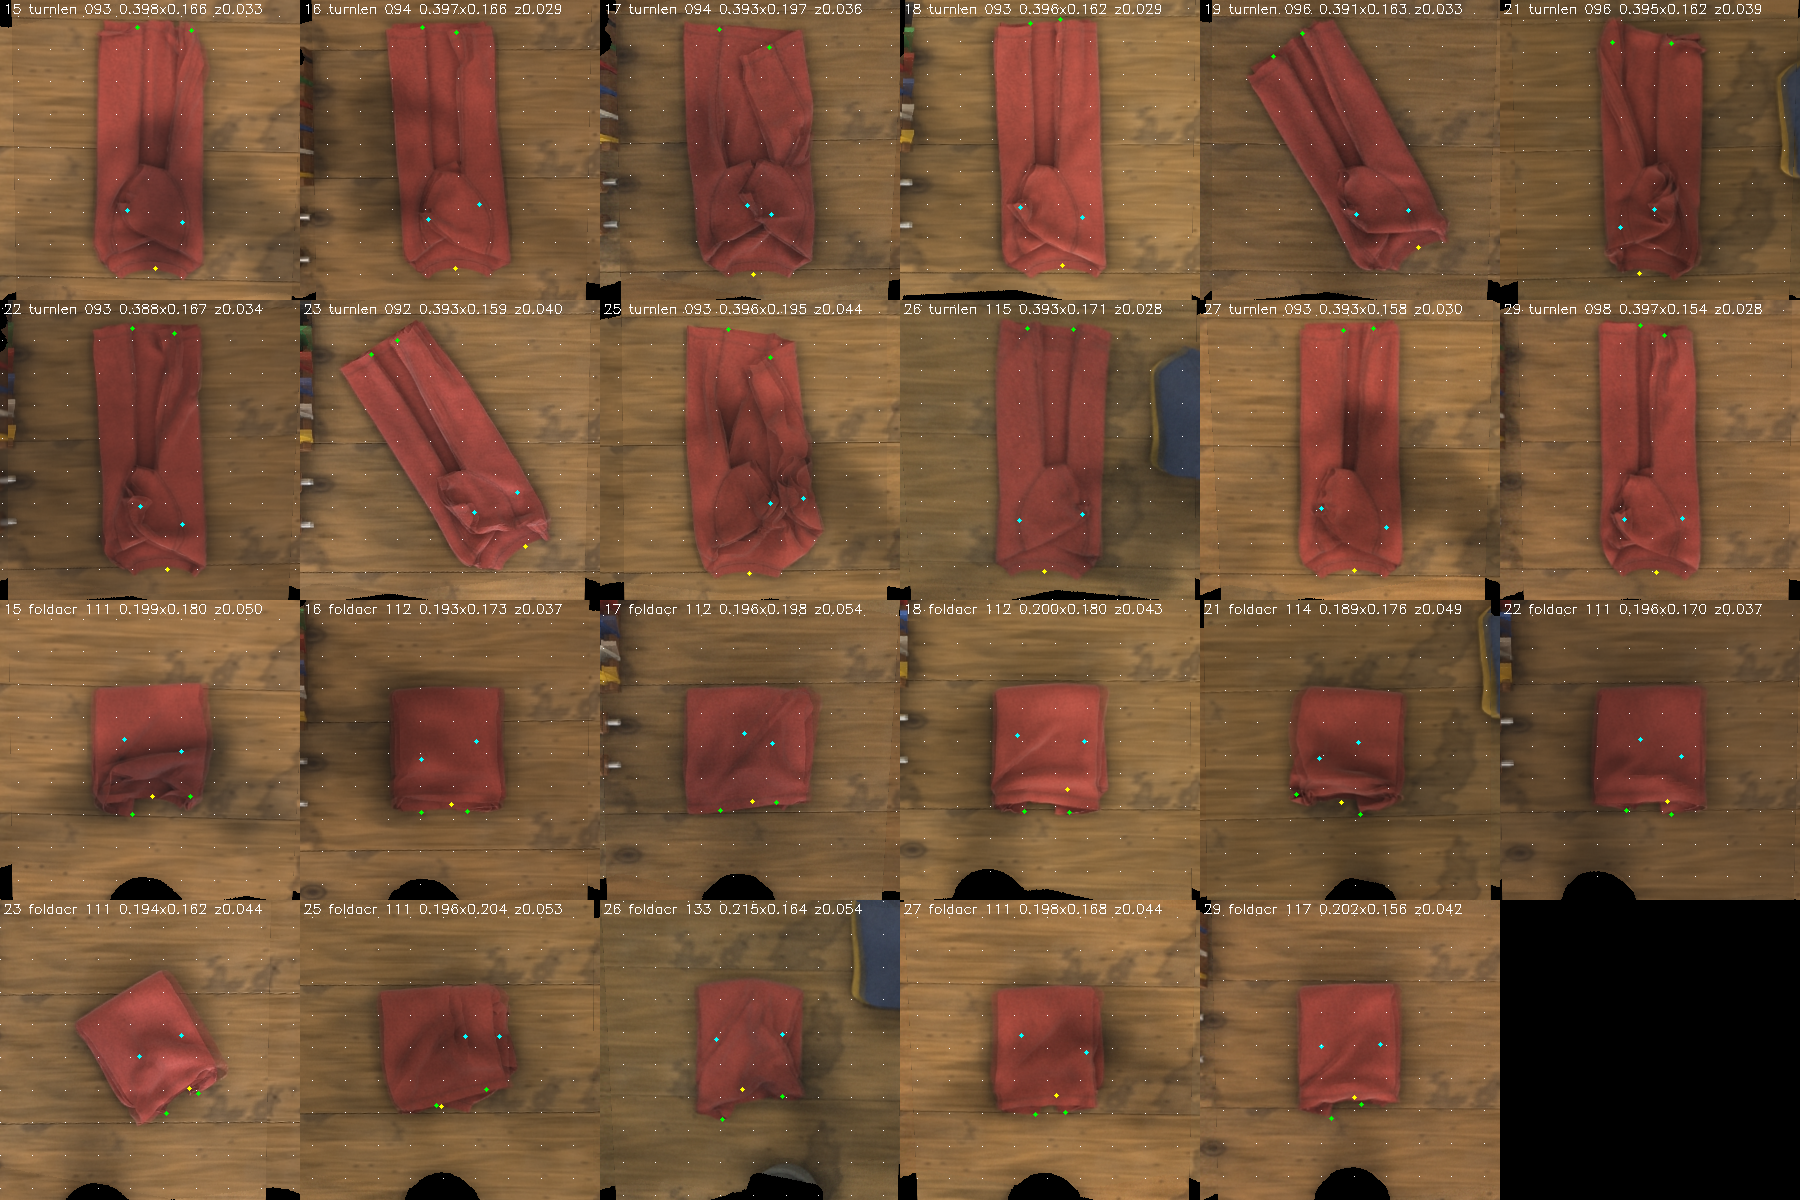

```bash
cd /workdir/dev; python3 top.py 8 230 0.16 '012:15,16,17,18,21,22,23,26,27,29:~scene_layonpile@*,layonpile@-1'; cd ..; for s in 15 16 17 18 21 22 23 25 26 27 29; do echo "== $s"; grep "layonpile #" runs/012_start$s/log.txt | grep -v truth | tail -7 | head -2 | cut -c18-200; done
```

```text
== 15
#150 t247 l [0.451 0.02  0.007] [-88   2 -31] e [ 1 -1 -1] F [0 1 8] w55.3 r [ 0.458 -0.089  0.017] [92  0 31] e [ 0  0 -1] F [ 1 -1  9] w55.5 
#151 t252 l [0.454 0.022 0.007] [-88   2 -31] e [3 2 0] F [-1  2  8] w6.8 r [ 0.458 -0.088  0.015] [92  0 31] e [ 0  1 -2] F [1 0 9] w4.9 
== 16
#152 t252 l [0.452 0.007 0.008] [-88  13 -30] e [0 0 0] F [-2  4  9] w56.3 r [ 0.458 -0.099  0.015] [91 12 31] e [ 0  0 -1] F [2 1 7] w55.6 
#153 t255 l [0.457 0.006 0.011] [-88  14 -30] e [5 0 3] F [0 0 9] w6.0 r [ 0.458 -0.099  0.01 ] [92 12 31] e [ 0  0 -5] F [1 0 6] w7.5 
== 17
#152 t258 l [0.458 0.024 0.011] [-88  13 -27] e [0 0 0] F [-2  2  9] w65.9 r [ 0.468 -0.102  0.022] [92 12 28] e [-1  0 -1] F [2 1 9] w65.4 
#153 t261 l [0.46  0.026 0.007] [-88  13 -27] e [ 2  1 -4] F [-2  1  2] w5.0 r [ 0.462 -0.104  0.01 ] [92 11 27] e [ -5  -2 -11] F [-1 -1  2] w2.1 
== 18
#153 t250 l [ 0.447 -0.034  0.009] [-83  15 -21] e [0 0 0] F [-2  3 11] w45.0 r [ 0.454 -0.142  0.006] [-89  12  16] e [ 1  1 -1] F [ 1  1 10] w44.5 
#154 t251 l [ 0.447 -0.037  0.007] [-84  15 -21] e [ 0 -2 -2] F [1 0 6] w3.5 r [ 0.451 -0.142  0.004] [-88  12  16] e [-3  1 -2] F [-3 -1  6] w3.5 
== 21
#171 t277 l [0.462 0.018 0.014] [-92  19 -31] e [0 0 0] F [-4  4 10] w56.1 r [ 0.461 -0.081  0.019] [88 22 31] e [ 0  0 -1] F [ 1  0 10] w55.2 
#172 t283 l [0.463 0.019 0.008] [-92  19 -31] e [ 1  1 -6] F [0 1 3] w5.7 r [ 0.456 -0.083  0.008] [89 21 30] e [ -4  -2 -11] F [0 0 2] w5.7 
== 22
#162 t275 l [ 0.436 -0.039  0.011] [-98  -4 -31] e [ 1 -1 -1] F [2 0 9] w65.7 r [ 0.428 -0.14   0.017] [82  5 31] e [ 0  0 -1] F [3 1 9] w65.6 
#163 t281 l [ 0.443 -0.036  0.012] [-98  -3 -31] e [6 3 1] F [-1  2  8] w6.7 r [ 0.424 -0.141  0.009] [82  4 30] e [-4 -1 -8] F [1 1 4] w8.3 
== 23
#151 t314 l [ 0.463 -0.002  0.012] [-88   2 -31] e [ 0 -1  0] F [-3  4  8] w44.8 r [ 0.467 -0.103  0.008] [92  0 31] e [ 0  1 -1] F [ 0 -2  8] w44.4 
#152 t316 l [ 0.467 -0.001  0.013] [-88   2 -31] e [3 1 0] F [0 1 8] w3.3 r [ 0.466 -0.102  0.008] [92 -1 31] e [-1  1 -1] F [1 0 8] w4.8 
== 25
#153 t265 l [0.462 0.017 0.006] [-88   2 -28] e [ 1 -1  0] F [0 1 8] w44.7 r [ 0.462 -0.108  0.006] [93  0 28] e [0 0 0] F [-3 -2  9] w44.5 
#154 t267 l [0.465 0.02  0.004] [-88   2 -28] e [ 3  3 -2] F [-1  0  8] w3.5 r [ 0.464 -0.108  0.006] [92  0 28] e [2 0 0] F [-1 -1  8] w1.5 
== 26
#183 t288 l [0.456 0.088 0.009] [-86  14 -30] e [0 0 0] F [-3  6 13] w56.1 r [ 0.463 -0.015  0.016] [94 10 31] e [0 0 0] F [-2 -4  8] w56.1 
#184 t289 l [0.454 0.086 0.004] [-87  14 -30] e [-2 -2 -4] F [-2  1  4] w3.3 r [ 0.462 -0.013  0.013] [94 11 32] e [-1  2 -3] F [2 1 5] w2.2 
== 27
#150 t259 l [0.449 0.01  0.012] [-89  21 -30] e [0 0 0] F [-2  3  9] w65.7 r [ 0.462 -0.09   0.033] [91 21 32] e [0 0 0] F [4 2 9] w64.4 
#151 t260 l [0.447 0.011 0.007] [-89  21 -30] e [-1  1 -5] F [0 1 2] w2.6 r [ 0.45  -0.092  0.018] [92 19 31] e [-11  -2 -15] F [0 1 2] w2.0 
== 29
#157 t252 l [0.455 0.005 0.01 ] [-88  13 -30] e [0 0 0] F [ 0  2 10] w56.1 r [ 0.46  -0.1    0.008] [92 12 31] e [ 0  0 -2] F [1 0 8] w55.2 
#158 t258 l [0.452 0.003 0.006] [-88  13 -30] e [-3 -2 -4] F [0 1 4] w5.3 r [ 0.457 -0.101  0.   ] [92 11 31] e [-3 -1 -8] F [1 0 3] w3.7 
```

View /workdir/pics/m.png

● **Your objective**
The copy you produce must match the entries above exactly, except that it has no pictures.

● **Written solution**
```bash
cd /workdir/dev; python3 top.py 8 230 0.16 '012:15,16,17,18,21,22,23,26,27,29:~scene_layonpile@*,layonpile@-1'; cd ..; for s in 15 16 17 18 21 22 23 25 26 27 29; do echo "== $s"; grep "layonpile #" runs/012_start$s/log.txt | grep -v truth | tail -7 | head -2 | cut -c18-200; done
```

```text
== 15
#150 t247 l [0.451 0.02  0.007] [-88   2 -31] e [ 1 -1 -1] F [0 1 8] w55.3 r [ 0.458 -0.089  0.017] [92  0 31] e [ 0  0 -1] F [ 1 -1  9] w55.5 
#151 t252 l [0.454 0.022 0.007] [-88   2 -31] e [3 2 0] F [-1  2  8] w6.8 r [ 0.458 -0.088  0.015] [92  0 31] e [ 0  1 -2] F [1 0 9] w4.9 
== 16
#152 t252 l [0.452 0.007 0.008] [-88  13 -30] e [0 0 0] F [-2  4  9] w56.3 r [ 0.458 -0.099  0.015] [91 12 31] e [ 0  0 -1] F [2 1 7] w55.6 
#153 t255 l [0.457 0.006 0.011] [-88  14 -30] e [5 0 3] F [0 0 9] w6.0 r [ 0.458 -0.099  0.01 ] [92 12 31] e [ 0  0 -5] F [1 0 6] w7.5 
== 17
#152 t258 l [0.458 0.024 0.011] [-88  13 -27] e [0 0 0] F [-2  2  9] w65.9 r [ 0.468 -0.102  0.022] [92 12 28] e [-1  0 -1] F [2 1 9] w65.4 
#153 t261 l [0.46  0.026 0.007] [-88  13 -27] e [ 2  1 -4] F [-2  1  2] w5.0 r [ 0.462 -0.104  0.01 ] [92 11 27] e [ -5  -2 -11] F [-1 -1  2] w2.1 
== 18
#153 t250 l [ 0.447 -0.034  0.009] [-83  15 -21] e [0 0 0] F [-2  3 11] w45.0 r [ 0.454 -0.142  0.006] [-89  12  16] e [ 1  1 -1] F [ 1  1 10] w44.5 
#154 t251 l [ 0.447 -0.037  0.007] [-84  15 -21] e [ 0 -2 -2] F [1 0 6] w3.5 r [ 0.451 -0.142  0.004] [-88  12  16] e [-3  1 -2] F [-3 -1  6] w3.5 
== 21
#171 t277 l [0.462 0.018 0.014] [-92  19 -31] e [0 0 0] F [-4  4 10] w56.1 r [ 0.461 -0.081  0.019] [88 22 31] e [ 0  0 -1] F [ 1  0 10] w55.2 
#172 t283 l [0.463 0.019 0.008] [-92  19 -31] e [ 1  1 -6] F [0 1 3] w5.7 r [ 0.456 -0.083  0.008] [89 21 30] e [ -4  -2 -11] F [0 0 2] w5.7 
== 22
#162 t275 l [ 0.436 -0.039  0.011] [-98  -4 -31] e [ 1 -1 -1] F [2 0 9] w65.7 r [ 0.428 -0.14   0.017] [82  5 31] e [ 0  0 -1] F [3 1 9] w65.6 
#163 t281 l [ 0.443 -0.036  0.012] [-98  -3 -31] e [6 3 1] F [-1  2  8] w6.7 r [ 0.424 -0.141  0.009] [82  4 30] e [-4 -1 -8] F [1 1 4] w8.3 
== 23
#151 t314 l [ 0.463 -0.002  0.012] [-88   2 -31] e [ 0 -1  0] F [-3  4  8] w44.8 r [ 0.467 -0.103  0.008] [92  0 31] e [ 0  1 -1] F [ 0 -2  8] w44.4 
#152 t316 l [ 0.467 -0.001  0.013] [-88   2 -31] e [3 1 0] F [0 1 8] w3.3 r [ 0.466 -0.102  0.008] [92 -1 31] e [-1  1 -1] F [1 0 8] w4.8 
== 25
#153 t265 l [0.462 0.017 0.006] [-88   2 -28] e [ 1 -1  0] F [0 1 8] w44.7 r [ 0.462 -0.108  0.006] [93  0 28] e [0 0 0] F [-3 -2  9] w44.5 
#154 t267 l [0.465 0.02  0.004] [-88   2 -28] e [ 3  3 -2] F [-1  0  8] w3.5 r [ 0.464 -0.108  0.006] [92  0 28] e [2 0 0] F [-1 -1  8] w1.5 
== 26
#183 t288 l [0.456 0.088 0.009] [-86  14 -30] e [0 0 0] F [-3  6 13] w56.1 r [ 0.463 -0.015  0.016] [94 10 31] e [0 0 0] F [-2 -4  8] w56.1 
#184 t289 l [0.454 0.086 0.004] [-87  14 -30] e [-2 -2 -4] F [-2  1  4] w3.3 r [ 0.462 -0.013  0.013] [94 11 32] e [-1  2 -3] F [2 1 5] w2.2 
== 27
#150 t259 l [0.449 0.01  0.012] [-89  21 -30] e [0 0 0] F [-2  3  9] w65.7 r [ 0.462 -0.09   0.033] [91 21 32] e [0 0 0] F [4 2 9] w64.4 
#151 t260 l [0.447 0.011 0.007] [-89  21 -30] e [-1  1 -5] F [0 1 2] w2.6 r [ 0.45  -0.092  0.018] [92 19 31] e [-11  -2 -15] F [0 1 2] w2.0 
== 29
#157 t252 l [0.455 0.005 0.01 ] [-88  13 -30] e [0 0 0] F [ 0  2 10] w56.1 r [ 0.46  -0.1    0.008] [92 12 31] e [ 0  0 -2] F [1 0 8] w55.2 
#158 t258 l [0.452 0.003 0.006] [-88  13 -30] e [-3 -2 -4] F [0 1 4] w5.3 r [ 0.457 -0.101  0.   ] [92 11 31] e [-3 -1 -8] F [1 0 3] w3.7 
```

View /workdir/pics/m.png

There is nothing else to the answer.